Mutations in TDP43 occur in 5% of familial ALS.  More to the point cytoplasmic aggregates of TDP43 occur in 95% of sporadic cases of ALS (no mutations), so neurologists have been fascinated with TDP43 for years.

Back before we knew much about the structure of amyloid, it was characterized by the dyes that would bind to it (Congo Red, thioflavin etc.) and birefringence (see below).  None of this is true for the aggregates of TDP43.

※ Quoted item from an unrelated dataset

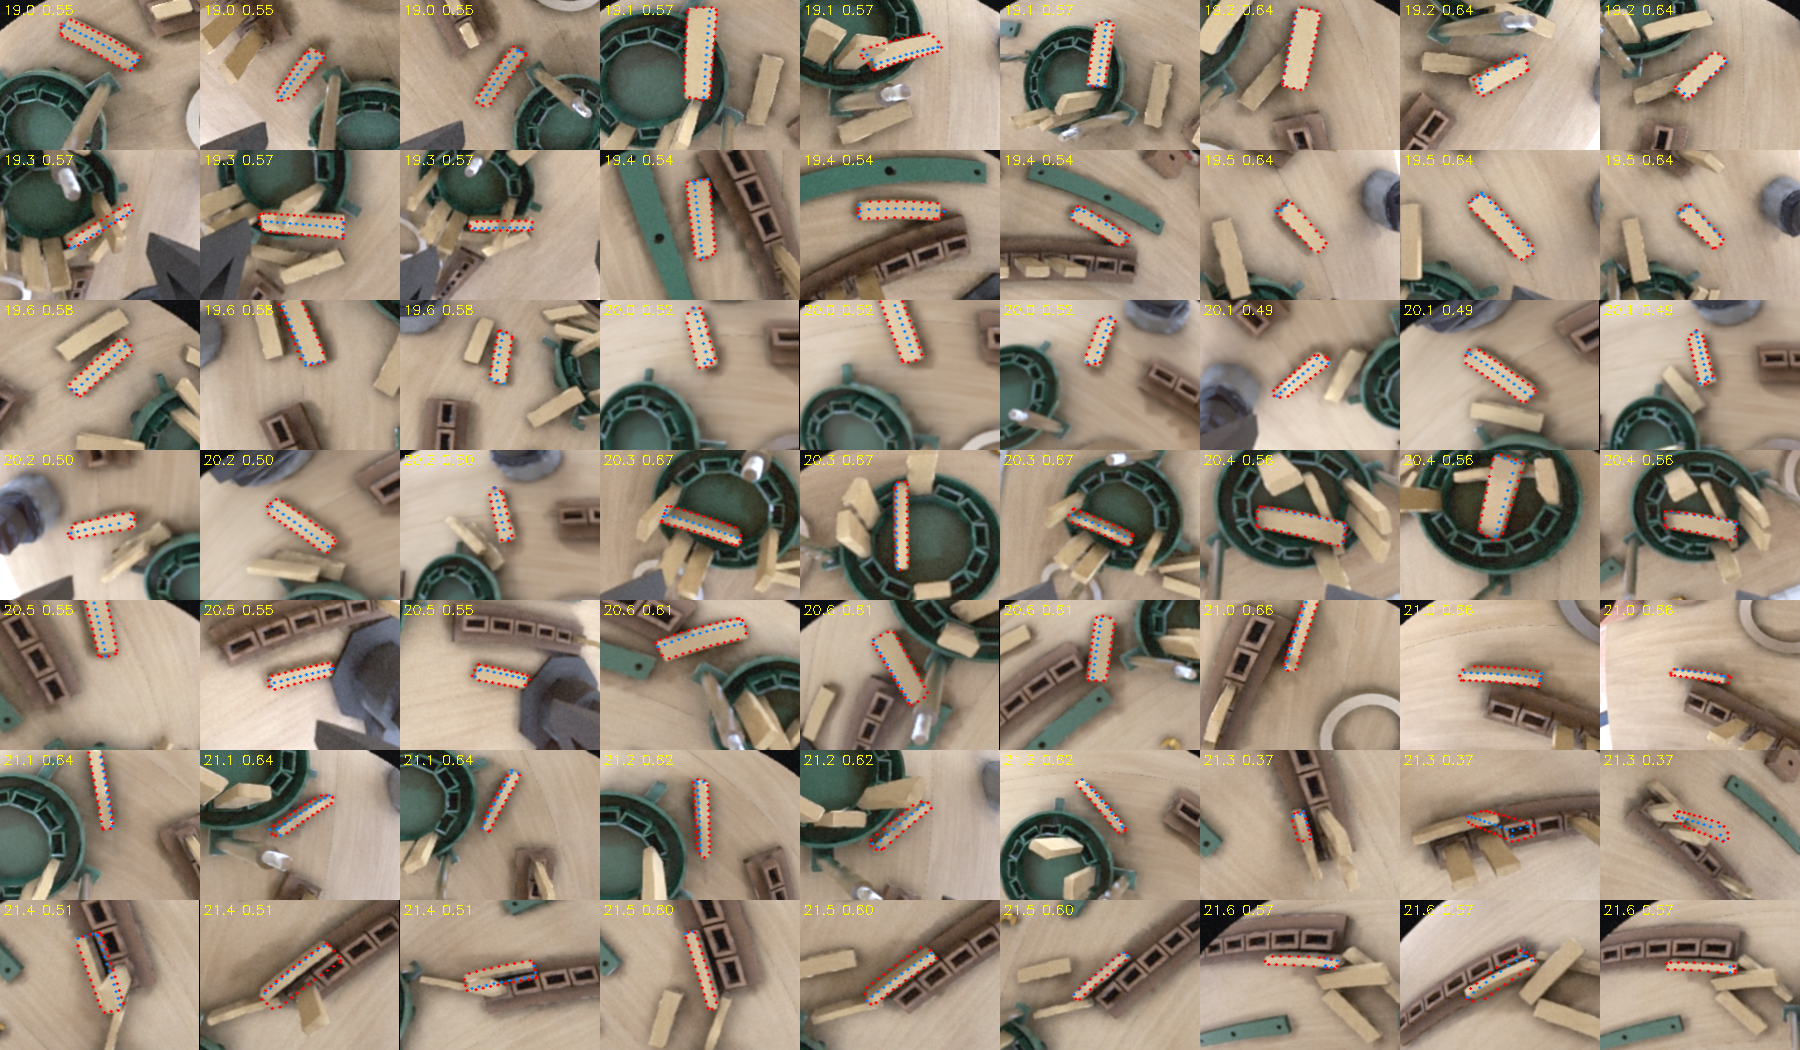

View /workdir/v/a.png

Well we now know what the structure of amyloid is.  You simply can’t do better than  Cell vol. 184 pp. 4857 – 4873 ’21 — but it might be behind a paywall.

So here’s the skinny about what amyloid actually is —

 

It is a significantly long polypeptide chain  flattening  out into a 4.8 Angstrom thick sheet, essentially living in 2 dimensions.  Thousands of sheets then pile on top of each other forming amyloid.  So amyloid is not a particular protein, but a type of conformation a protein can assume (like the alpha helices, beta pleated sheets etc. etc. ).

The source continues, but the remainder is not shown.